Palm grip aficionados may not get on well with the placement of the front-most thumb button. Held comfortably, it’s placed just too far forward to reach without shifting the hand, which isn’t ideal in a firefight. To be fair, it’s more than reachable in claw grip, at which point the rear-most button demands a painful twist of the thumb to access. You can’t win. But, at least, there are two accessible side buttons, no matter what your preferred hold.

Each of the main buttons is molded independently of the Rival’s main body, and afforded a microswitch of just about perfect weight, resisting resting-hand misclicks without any trouble, but remaining light enough to stop your fingers tiring. The wheel, coated with tire-track silicon and nicely notched, takes a fair amount of force to press down; behind it, the two-level resolution toggle is raised just enough that it can be clicked with the second knuckle of the middle finger.

Lights fantastic

While much of the design work has clearly been focused on control, as it should be, SteelSeries has not forgotten the aesthetic side of things. There’s a good swathe of RGB lighting running from the edges of the mouse wheel down side panel-hugging strips to an illuminated logo on the base, all compatible with SteelSeries’s excellent Prism lighting system.
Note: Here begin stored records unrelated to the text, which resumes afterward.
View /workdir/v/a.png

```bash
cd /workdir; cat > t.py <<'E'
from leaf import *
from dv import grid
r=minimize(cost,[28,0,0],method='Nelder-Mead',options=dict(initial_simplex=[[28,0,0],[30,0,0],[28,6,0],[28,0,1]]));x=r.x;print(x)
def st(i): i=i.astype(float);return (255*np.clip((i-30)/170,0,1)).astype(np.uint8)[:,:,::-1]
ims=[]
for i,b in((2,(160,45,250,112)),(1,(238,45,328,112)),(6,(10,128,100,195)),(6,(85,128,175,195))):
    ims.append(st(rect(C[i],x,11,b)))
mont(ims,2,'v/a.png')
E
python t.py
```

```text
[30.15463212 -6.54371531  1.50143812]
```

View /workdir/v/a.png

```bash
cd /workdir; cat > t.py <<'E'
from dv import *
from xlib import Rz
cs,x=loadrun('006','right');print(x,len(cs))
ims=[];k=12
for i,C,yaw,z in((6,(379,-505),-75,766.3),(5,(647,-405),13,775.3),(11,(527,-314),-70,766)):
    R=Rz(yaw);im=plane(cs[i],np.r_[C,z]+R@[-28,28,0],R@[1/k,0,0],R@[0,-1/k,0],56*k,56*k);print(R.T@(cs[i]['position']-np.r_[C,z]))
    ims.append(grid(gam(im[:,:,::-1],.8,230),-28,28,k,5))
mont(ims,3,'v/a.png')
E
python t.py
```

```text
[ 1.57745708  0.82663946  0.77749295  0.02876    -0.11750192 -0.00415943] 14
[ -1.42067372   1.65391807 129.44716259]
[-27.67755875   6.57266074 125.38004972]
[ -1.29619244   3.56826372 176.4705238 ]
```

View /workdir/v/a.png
This means you can sync up your compatible gear, and even get visual notifications from the likes of Discord via your mouse, because you need that. Everything’s beautifully coated in that grease-magnet soft plastic finish that tends to wear away and get sticky after a few years’ solid use (so bear that in mind), and there’s an extra dash of silicon on the base of each side grip, adding to the luxury feel and the sureness of the grip. The cable’s not braided, but it’s replaceable, so we won’t dock it any points.

In fact, it’s a real struggle to mark down the Rival 600 at all. It’s not the cheapest mouse, and there are minuscule niggles that we could pick holes in, but it’s an incredible performer where it counts. SteelSeries’s design resurgence continues apace—we’re just waiting for the Danish hardware wizards to lose their balance. Too cheesy?

This article was originally published in Maximum PC issue 151. For more quality articles about all things PC hardware, you can subscribe to Maximum PC now.

The Verdict
Steelseries Rival 600

Not the cheapest mouse, and there are minuscule niggles that we could pick holes in, but it’s an incredible performer where it counts.